Solution from kaliprasad:
Because of coefficient of $x^5 = 0$, hence the sum of the six roots is zero.

Let the roots be $-5a,-3a,-a,a,3a,5a$ with $a \gt 0$.

$\text{product of roots} = -225a^6 = -225$ or $a= 1$

so roots are -5,-3,-1,1,3,5.

Given the polynomial is

$(x+5)(x+3)(x+1)(x-1)(x-3)(x-5) = (x^2-25)(x^2-9)(x^2-1)$

=$(x^6 - (25+9+1)x^4 + ( 25 * 9 + 25 * 1 +9) x^2 - 225$

= $x^6 - 35x^4 + 259x^2-225$

so a = - 35 and b = 259

Solution from Fallen Angel:
First of all, we can change $y=x^2$ and get the polynomial $P(y)=y^3+a^2+by-225$

Now if $\alpha ,\beta ,\gamma$ are the roots of $P$, the condition of the roots of the original polynomial being in arithmetic progression implies $\sqrt{\beta}=3\sqrt{\alpha}$ and $\sqrt{\gamma}=5\sqrt{\alpha}$

Now we can factor $P(y)=(y-\alpha)(y-9\alpha)(y-25\alpha)$ and we obtain $\alpha=1$, $a=-35$, $b=259$.
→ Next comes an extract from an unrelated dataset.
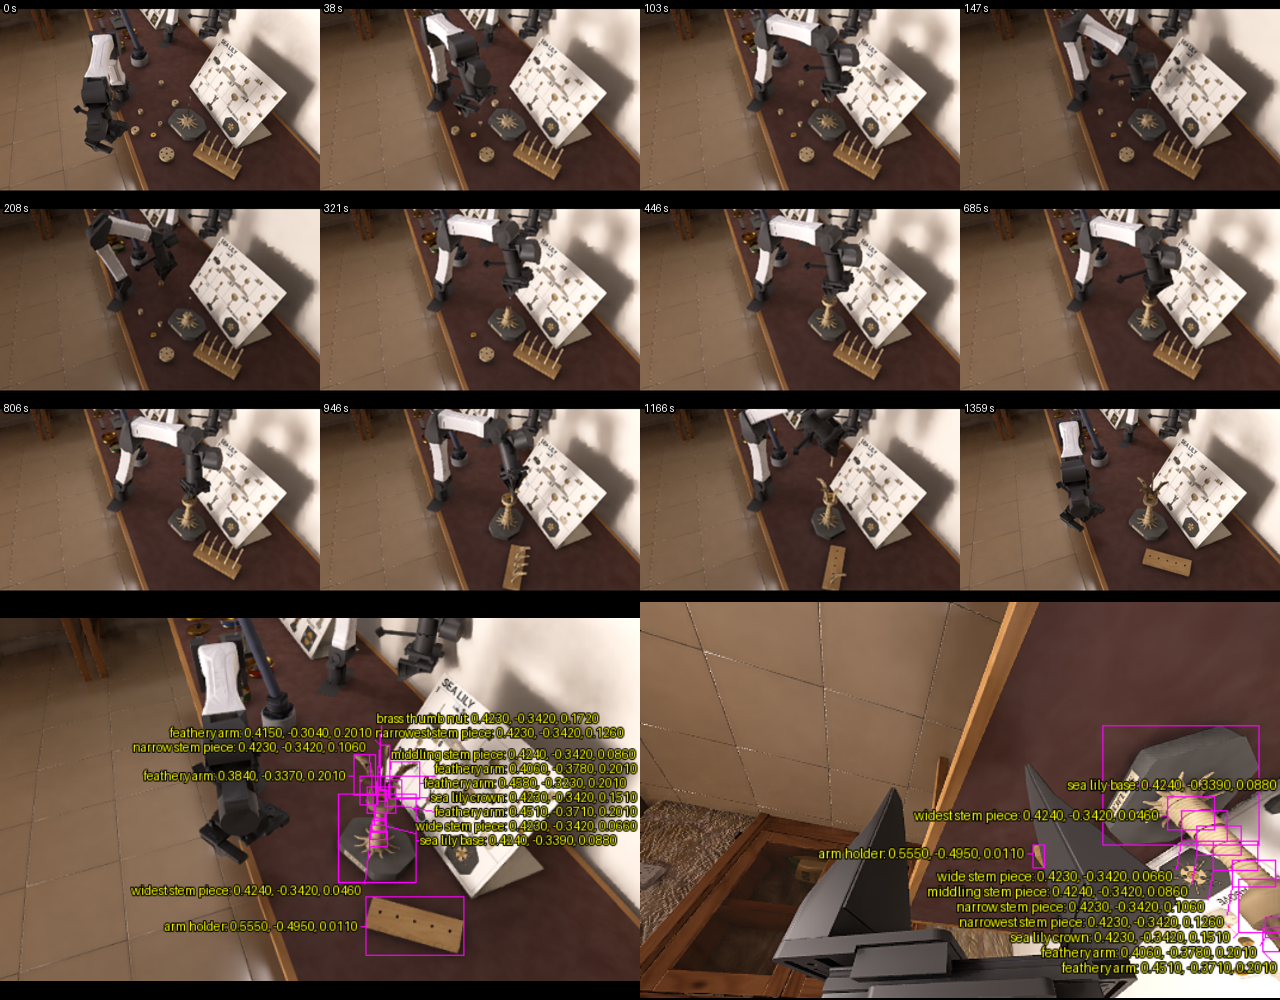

Back to the original polynomial we got that the roots of $x^6-35x^4+259x^2-225$ are $-5,-3,-1,1,3,5$.

Solution from lfdahl:
Given $P(x) = x^6+ax^4+bx^2-225 = 0$.

$P(x) = P(-x)$ so $P$ is an even function. Therefore, the roots are symmetrically distributed around $x = 0$.

If I let $r$ denote the smallest positive root (and $-r$ the largest negative) I need to factorize $P(x)$ such that the numerical distance between neighbouring roots is $2r$: $\pm r, \pm 3r, \pm 5r$, and $P(x)$ has the form:

$P(x) = (x+r)(x-r)(x+3r)(x-3r)(x+5r)(x-5r)= (x^2-r^2)(x^2-9r^2)(x^2-25r^2) $.

The root product $(-r^2)(-9r^2)(-25r^2)$ should be $-225$: $-9\cdot25r^6 = -225$ so $r = \pm 1$.

Thus the factorization is simply: $P(x) = (x^2-1)(x^2-9)(x^2-25) = x^6-35x^4+259x^2-225$.

The coefficients $a$ and $b$ must therefore be: $a=-35$ and $b = 259$.